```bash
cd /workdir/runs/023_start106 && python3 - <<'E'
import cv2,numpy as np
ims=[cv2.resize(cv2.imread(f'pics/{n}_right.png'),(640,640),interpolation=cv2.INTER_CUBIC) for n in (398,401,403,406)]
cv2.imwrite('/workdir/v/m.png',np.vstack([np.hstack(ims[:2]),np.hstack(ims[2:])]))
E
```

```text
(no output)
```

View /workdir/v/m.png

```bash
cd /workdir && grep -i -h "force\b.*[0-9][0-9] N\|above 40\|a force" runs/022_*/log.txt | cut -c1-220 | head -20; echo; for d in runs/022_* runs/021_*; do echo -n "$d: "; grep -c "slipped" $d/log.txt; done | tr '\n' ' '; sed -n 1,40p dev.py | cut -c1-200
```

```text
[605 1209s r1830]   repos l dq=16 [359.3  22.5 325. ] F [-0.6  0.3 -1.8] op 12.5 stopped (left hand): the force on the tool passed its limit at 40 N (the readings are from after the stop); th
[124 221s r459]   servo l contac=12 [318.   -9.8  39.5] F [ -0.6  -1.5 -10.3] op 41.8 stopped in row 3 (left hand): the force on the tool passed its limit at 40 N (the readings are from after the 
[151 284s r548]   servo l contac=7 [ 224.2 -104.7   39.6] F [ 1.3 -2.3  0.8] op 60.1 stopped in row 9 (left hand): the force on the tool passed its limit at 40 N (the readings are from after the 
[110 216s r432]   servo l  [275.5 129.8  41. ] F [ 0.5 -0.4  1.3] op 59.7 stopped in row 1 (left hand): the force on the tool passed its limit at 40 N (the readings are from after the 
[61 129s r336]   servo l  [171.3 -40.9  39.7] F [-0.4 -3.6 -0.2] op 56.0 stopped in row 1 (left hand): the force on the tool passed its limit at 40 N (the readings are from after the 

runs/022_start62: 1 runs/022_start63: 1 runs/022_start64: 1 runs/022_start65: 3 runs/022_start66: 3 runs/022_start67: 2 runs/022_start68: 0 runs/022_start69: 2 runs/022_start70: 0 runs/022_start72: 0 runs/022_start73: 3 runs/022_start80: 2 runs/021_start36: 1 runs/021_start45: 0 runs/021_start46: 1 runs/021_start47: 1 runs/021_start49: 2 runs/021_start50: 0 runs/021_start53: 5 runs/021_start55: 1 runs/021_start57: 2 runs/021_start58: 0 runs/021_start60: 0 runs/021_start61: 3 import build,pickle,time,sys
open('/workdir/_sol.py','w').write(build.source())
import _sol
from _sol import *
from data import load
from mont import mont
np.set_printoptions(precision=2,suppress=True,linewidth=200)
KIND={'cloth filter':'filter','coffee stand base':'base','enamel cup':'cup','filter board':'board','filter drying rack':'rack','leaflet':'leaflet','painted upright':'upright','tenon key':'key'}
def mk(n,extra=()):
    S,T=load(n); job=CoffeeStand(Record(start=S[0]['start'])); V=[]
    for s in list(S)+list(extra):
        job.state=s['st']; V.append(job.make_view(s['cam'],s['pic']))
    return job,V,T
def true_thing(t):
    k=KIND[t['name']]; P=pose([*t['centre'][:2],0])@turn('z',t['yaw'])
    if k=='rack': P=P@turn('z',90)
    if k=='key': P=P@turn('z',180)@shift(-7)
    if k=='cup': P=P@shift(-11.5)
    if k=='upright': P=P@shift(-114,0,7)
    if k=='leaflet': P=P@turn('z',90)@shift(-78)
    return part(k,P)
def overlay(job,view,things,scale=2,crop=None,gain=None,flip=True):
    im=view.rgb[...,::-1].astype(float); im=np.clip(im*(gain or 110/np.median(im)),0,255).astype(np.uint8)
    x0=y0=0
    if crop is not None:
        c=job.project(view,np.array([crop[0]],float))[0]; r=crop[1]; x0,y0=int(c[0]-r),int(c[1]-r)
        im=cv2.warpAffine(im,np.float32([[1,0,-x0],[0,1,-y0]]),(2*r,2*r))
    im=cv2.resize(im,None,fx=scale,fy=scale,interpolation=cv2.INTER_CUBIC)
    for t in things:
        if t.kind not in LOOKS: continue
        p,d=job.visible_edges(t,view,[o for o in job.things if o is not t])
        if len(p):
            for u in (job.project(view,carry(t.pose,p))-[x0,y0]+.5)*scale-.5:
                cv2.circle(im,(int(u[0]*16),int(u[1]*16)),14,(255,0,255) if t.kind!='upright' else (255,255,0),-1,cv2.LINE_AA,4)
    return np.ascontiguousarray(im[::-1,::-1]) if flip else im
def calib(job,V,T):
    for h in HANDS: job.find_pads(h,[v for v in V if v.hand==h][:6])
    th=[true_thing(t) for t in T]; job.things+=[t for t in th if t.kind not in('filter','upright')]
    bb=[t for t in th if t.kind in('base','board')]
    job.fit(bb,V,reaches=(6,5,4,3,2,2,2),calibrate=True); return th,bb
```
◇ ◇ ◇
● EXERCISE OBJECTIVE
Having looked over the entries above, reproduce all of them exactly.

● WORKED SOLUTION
```bash
cd /workdir/runs/023_start106 && python3 - <<'E'
import cv2,numpy as np
ims=[cv2.resize(cv2.imread(f'pics/{n}_right.png'),(640,640),interpolation=cv2.INTER_CUBIC) for n in (398,401,403,406)]
cv2.imwrite('/workdir/v/m.png',np.vstack([np.hstack(ims[:2]),np.hstack(ims[2:])]))
E
```

```text
(no output)
```

View /workdir/v/m.png

```bash
cd /workdir && grep -i -h "force\b.*[0-9][0-9] N\|above 40\|a force" runs/022_*/log.txt | cut -c1-220 | head -20; echo; for d in runs/022_* runs/021_*; do echo -n "$d: "; grep -c "slipped" $d/log.txt; done | tr '\n' ' '; sed -n 1,40p dev.py | cut -c1-200
```

```text
[605 1209s r1830]   repos l dq=16 [359.3  22.5 325. ] F [-0.6  0.3 -1.8] op 12.5 stopped (left hand): the force on the tool passed its limit at 40 N (the readings are from after the stop); th
[124 221s r459]   servo l contac=12 [318.   -9.8  39.5] F [ -0.6  -1.5 -10.3] op 41.8 stopped in row 3 (left hand): the force on the tool passed its limit at 40 N (the readings are from after the 
[151 284s r548]   servo l contac=7 [ 224.2 -104.7   39.6] F [ 1.3 -2.3  0.8] op 60.1 stopped in row 9 (left hand): the force on the tool passed its limit at 40 N (the readings are from after the 
[110 216s r432]   servo l  [275.5 129.8  41. ] F [ 0.5 -0.4  1.3] op 59.7 stopped in row 1 (left hand): the force on the tool passed its limit at 40 N (the readings are from after the 
[61 129s r336]   servo l  [171.3 -40.9  39.7] F [-0.4 -3.6 -0.2] op 56.0 stopped in row 1 (left hand): the force on the tool passed its limit at 40 N (the readings are from after the 

runs/022_start62: 1 runs/022_start63: 1 runs/022_start64: 1 runs/022_start65: 3 runs/022_start66: 3 runs/022_start67: 2 runs/022_start68: 0 runs/022_start69: 2 runs/022_start70: 0 runs/022_start72: 0 runs/022_start73: 3 runs/022_start80: 2 runs/021_start36: 1 runs/021_start45: 0 runs/021_start46: 1 runs/021_start47: 1 runs/021_start49: 2 runs/021_start50: 0 runs/021_start53: 5 runs/021_start55: 1 runs/021_start57: 2 runs/021_start58: 0 runs/021_start60: 0 runs/021_start61: 3 import build,pickle,time,sys
open('/workdir/_sol.py','w').write(build.source())
import _sol
from _sol import *
from data import load
from mont import mont
np.set_printoptions(precision=2,suppress=True,linewidth=200)
KIND={'cloth filter':'filter','coffee stand base':'base','enamel cup':'cup','filter board':'board','filter drying rack':'rack','leaflet':'leaflet','painted upright':'upright','tenon key':'key'}
def mk(n,extra=()):
    S,T=load(n); job=CoffeeStand(Record(start=S[0]['start'])); V=[]
    for s in list(S)+list(extra):
        job.state=s['st']; V.append(job.make_view(s['cam'],s['pic']))
    return job,V,T
def true_thing(t):
    k=KIND[t['name']]; P=pose([*t['centre'][:2],0])@turn('z',t['yaw'])
    if k=='rack': P=P@turn('z',90)
    if k=='key': P=P@turn('z',180)@shift(-7)
    if k=='cup': P=P@shift(-11.5)
    if k=='upright': P=P@shift(-114,0,7)
    if k=='leaflet': P=P@turn('z',90)@shift(-78)
    return part(k,P)
def overlay(job,view,things,scale=2,crop=None,gain=None,flip=True):
    im=view.rgb[...,::-1].astype(float); im=np.clip(im*(gain or 110/np.median(im)),0,255).astype(np.uint8)
    x0=y0=0
    if crop is not None:
        c=job.project(view,np.array([crop[0]],float))[0]; r=crop[1]; x0,y0=int(c[0]-r),int(c[1]-r)
        im=cv2.warpAffine(im,np.float32([[1,0,-x0],[0,1,-y0]]),(2*r,2*r))
    im=cv2.resize(im,None,fx=scale,fy=scale,interpolation=cv2.INTER_CUBIC)
    for t in things:
        if t.kind not in LOOKS: continue
        p,d=job.visible_edges(t,view,[o for o in job.things if o is not t])
        if len(p):
            for u in (job.project(view,carry(t.pose,p))-[x0,y0]+.5)*scale-.5:
                cv2.circle(im,(int(u[0]*16),int(u[1]*16)),14,(255,0,255) if t.kind!='upright' else (255,255,0),-1,cv2.LINE_AA,4)
    return np.ascontiguousarray(im[::-1,::-1]) if flip else im
def calib(job,V,T):
    for h in HANDS: job.find_pads(h,[v for v in V if v.hand==h][:6])
    th=[true_thing(t) for t in T]; job.things+=[t for t in th if t.kind not in('filter','upright')]
    bb=[t for t in th if t.kind in('base','board')]
    job.fit(bb,V,reaches=(6,5,4,3,2,2,2),calibrate=True); return th,bb
```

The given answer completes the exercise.